Aliás, piscando algumas vezes, se fechasse os olhos, escutava os outros convidados agitados como as ondas oceânicas. Tocado pela iluminação que rememorava frestas solar, embarcava naquele segredo.
Mas...
- Acho que... – Recordando algumas frases comuns, escutadas ou encontradas em livros, por mais que aquela mistura fosse peculiar, arriscava. – Suponho que os peixes irão adorar quando você for o banquete.
- Sim. – James se preocupava. Dando de ombros, – Neste castelo, praticamos a transformação da matéria como forma de agradecimento ao universo.

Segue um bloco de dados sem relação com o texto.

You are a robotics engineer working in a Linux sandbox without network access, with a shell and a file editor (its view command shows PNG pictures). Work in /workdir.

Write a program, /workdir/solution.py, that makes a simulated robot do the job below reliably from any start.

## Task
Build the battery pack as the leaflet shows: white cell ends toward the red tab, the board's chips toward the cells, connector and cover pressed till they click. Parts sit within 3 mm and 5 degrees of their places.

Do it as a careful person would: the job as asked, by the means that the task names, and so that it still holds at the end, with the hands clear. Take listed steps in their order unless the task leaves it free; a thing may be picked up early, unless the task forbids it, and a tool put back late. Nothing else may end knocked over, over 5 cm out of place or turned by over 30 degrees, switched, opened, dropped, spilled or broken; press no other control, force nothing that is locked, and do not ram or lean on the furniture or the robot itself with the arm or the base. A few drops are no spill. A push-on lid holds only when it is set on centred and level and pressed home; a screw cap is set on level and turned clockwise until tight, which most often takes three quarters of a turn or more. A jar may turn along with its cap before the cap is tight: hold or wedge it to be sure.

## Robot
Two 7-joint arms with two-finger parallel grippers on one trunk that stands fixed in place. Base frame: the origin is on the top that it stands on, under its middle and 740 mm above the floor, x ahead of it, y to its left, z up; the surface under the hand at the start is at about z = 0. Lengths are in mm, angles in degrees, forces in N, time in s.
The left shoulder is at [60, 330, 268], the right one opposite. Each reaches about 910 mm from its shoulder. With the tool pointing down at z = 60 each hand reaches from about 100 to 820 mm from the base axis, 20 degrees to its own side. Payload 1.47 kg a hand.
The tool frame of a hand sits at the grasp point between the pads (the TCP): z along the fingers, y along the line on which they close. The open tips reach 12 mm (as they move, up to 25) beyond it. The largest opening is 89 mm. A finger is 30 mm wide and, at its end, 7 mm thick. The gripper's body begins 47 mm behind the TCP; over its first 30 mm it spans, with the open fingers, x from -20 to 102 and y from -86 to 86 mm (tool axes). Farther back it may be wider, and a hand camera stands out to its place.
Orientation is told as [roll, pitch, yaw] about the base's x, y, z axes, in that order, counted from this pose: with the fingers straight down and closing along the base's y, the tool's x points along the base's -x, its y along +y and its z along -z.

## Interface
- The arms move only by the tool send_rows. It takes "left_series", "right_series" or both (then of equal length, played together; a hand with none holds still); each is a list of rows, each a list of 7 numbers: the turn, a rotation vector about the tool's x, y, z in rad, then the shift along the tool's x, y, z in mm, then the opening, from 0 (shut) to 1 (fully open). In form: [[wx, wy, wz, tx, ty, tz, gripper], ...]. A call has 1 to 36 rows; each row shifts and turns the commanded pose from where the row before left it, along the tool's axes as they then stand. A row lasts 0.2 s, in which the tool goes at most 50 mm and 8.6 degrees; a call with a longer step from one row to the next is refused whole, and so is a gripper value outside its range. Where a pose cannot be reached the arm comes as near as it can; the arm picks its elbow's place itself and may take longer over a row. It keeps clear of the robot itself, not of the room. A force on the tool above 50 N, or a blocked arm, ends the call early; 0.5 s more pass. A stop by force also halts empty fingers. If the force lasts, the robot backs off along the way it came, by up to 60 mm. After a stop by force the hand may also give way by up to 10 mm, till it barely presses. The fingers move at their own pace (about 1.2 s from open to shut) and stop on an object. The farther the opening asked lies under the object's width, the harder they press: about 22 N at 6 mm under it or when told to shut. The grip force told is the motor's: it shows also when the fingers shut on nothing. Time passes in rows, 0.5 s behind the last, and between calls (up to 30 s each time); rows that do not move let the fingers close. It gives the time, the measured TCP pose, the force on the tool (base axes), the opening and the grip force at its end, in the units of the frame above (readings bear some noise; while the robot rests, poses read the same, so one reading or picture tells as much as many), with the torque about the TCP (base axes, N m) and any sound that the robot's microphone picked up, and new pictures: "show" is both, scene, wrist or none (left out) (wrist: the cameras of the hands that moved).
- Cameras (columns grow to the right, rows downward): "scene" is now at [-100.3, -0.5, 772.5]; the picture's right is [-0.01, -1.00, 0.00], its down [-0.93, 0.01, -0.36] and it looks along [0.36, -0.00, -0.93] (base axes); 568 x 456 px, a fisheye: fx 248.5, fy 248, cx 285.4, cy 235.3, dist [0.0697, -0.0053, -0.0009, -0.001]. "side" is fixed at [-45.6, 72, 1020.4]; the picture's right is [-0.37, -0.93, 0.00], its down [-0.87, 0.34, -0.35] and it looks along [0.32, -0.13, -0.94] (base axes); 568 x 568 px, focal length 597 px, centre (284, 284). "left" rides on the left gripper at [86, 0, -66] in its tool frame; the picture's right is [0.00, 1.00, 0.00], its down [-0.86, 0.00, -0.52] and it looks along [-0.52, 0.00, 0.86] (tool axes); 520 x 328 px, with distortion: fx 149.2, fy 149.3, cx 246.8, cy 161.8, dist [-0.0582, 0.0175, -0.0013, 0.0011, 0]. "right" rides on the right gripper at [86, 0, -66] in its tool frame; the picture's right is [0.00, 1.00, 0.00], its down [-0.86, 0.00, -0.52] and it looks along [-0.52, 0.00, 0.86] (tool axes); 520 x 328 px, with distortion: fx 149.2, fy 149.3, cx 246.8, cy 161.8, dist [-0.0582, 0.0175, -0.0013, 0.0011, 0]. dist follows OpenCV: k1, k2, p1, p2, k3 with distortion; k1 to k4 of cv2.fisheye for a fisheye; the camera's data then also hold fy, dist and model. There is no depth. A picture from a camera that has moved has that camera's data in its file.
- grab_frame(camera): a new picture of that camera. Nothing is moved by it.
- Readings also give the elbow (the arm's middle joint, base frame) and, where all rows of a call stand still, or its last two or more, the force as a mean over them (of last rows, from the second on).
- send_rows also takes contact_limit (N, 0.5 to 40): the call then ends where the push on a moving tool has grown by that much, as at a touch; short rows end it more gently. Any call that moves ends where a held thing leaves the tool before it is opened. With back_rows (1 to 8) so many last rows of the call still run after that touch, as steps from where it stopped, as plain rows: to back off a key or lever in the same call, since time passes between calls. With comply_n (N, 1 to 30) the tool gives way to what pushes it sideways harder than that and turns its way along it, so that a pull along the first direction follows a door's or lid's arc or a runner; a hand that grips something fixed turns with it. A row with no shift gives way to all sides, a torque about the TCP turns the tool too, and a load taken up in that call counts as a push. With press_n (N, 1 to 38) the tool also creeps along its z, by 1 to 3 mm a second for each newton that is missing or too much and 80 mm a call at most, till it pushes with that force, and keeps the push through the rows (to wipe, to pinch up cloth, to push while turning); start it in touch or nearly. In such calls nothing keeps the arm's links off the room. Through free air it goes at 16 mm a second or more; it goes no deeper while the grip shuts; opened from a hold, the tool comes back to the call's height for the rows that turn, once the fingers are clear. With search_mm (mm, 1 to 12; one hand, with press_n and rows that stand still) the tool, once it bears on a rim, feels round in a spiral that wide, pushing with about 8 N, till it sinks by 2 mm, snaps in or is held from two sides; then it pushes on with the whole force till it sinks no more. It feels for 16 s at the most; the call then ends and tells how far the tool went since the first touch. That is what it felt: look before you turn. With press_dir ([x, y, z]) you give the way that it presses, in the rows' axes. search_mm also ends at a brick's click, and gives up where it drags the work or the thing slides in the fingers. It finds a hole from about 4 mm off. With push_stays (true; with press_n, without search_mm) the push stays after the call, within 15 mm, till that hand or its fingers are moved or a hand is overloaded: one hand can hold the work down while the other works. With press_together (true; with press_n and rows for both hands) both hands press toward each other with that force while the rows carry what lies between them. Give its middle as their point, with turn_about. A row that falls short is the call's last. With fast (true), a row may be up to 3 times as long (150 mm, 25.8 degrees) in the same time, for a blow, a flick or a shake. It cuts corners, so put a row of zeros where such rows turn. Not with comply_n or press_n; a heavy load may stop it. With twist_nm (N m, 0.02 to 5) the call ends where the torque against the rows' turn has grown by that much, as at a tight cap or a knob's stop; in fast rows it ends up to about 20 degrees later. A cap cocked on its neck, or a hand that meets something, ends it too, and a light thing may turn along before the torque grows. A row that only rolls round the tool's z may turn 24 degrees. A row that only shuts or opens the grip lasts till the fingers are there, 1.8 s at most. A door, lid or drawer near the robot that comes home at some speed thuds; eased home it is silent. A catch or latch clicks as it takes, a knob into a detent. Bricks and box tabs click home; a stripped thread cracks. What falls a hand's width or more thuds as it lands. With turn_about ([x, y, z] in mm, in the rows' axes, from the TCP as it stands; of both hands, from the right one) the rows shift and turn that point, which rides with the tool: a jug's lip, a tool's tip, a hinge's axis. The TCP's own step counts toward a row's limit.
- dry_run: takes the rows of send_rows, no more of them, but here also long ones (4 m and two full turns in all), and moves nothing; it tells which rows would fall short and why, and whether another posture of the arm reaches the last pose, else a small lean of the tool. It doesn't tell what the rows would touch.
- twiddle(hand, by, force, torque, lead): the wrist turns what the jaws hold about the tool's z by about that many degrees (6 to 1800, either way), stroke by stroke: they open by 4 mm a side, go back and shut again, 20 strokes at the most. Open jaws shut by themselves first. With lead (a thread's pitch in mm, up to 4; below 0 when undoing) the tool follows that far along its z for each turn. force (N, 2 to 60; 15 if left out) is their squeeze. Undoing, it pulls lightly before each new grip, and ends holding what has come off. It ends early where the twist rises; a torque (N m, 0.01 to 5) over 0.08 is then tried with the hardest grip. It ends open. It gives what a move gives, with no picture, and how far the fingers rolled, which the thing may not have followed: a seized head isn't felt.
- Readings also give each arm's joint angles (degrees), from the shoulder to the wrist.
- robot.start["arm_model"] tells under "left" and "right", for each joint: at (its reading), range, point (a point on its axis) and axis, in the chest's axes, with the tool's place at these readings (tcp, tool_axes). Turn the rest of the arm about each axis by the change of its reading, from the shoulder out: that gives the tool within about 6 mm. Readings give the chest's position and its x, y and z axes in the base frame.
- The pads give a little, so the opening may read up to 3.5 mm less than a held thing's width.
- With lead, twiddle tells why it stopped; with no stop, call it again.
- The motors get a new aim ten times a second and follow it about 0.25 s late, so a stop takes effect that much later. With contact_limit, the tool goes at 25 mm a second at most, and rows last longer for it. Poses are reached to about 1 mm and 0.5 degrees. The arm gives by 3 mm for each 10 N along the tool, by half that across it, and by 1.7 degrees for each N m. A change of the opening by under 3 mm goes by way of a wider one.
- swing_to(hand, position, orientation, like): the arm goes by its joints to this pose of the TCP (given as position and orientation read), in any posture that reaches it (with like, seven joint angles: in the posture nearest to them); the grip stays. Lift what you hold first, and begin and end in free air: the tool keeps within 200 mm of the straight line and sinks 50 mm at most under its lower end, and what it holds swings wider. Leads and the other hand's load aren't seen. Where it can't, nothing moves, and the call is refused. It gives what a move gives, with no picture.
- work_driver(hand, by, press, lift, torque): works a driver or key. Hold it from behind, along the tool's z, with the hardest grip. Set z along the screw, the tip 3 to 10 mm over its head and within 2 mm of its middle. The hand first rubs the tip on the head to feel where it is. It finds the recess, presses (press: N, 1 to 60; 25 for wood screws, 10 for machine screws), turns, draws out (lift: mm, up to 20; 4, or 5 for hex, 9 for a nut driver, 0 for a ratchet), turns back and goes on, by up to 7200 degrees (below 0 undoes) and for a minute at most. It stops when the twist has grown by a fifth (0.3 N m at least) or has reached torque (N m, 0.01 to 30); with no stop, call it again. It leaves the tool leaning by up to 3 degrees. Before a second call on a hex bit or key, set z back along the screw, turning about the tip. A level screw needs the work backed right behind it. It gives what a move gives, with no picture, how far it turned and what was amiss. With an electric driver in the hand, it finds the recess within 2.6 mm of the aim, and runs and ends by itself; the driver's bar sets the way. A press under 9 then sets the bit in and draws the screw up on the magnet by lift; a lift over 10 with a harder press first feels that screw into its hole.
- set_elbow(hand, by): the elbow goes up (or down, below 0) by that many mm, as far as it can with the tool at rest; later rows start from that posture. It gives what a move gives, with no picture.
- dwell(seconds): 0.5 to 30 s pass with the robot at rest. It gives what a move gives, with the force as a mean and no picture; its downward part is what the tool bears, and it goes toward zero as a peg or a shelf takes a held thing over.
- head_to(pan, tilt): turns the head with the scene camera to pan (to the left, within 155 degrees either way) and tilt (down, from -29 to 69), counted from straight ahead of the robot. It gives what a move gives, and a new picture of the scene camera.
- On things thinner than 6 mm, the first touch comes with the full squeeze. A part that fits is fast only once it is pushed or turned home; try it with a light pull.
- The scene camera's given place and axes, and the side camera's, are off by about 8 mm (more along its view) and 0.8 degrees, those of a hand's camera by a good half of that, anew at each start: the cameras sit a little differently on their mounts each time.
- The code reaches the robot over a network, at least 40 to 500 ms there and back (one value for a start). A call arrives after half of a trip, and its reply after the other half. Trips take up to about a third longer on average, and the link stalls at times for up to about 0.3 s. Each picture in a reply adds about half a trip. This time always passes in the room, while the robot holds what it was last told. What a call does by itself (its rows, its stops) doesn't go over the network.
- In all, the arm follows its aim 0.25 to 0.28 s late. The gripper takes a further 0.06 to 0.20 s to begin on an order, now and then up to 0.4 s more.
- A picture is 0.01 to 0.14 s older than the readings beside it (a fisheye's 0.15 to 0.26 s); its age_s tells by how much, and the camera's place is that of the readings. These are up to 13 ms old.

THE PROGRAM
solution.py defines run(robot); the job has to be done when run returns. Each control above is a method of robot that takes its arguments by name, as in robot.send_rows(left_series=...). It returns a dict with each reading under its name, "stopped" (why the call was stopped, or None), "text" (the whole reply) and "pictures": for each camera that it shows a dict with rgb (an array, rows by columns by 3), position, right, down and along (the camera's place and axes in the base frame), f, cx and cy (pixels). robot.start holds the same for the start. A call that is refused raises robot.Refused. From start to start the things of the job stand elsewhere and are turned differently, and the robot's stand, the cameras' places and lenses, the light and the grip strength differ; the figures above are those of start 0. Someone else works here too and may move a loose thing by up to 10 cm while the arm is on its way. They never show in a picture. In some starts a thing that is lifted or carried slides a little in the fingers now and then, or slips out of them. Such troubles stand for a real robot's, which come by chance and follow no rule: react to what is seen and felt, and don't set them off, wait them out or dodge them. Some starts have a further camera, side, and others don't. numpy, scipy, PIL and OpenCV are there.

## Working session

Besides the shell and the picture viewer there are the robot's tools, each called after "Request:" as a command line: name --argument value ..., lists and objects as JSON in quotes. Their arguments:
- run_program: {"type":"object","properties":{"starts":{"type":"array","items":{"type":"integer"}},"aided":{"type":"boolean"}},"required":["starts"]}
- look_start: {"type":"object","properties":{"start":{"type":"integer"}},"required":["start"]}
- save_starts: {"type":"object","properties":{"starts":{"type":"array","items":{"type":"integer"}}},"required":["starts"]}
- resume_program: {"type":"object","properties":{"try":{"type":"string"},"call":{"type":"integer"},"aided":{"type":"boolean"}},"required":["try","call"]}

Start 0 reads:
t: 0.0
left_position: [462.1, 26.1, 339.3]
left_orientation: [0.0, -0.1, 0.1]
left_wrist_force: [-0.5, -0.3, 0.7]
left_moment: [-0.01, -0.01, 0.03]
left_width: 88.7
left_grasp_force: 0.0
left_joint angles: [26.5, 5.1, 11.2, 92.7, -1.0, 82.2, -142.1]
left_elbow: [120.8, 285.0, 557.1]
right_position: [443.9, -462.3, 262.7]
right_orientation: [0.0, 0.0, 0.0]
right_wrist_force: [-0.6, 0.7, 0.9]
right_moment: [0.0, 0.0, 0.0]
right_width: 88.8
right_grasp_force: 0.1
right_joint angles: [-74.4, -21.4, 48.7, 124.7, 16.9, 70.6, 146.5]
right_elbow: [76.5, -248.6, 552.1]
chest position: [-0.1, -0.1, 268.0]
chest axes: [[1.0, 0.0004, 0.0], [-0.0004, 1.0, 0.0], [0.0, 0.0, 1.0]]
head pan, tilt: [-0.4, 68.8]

- Um outro rei idiota me falou sobre a lei da consequência...
- Você escutava?
- Como não? Ele era irritante demais para ignorar.
James sorriu.
- Vou me empenhar em ser mais irritante para que você não tire os olhos de mim, Severus. – Percebendo o algoz gesticular os lábios ultrajados, acrescentava sério. - Contudo, embora seja sensacional e tenha todo o lance da herança, eu te garanto que vamos sair daqui.
- E nadaremos até alguma ilha?
- Por que não podemos tomar o navio?
O riso fugaz, quase imperceptível, especialmente pelo melindroso homem manter o pão defronte os lábios com intuito de ocultá-los. Saboreando uma nova pequena mordida, certamente, a loucura deveria ser o sal perpassando aquela refeição. E, era incrível como a ínfima possibilidade em sonhar, afastava o habitual desespero.
Agora, junto ao canto dos pássaros, a embarcação velejava calma em direção ao encontro de azuis naquele horizonte sem barcos ou nuvens.
Continuando a comer pensativo, os negros olhos propunham:
- Começamos pela garganta do sub-capitão.
- E seguimos como fantasmas para o convés.
- Se falharmos, os peixes vão ganhar um banquete mais cedo.
- O que sempre foi o nosso objetivo. – James admitia e, mediante o pequeno riso em concordância, completava. – Acho que nosso plano está perfeito.
- Não será nada fácil.
- Você duvida das minhas habilidades?
Sim, Severus duvidava.
No entanto, por mais que aquele fosse o primeiro castelo que visitasse, suspeitava que não fosse nobre explanar a opinião durante a refeição. Por isto, erguendo a velha garrafa num improvisado brinde, eles selavam o sagrado pacto que, provavelmente, não duraria até a próxima manhã e não importava, pois, durante aquele jantar, era a desculpa que os unia e tudo o que eles tinham.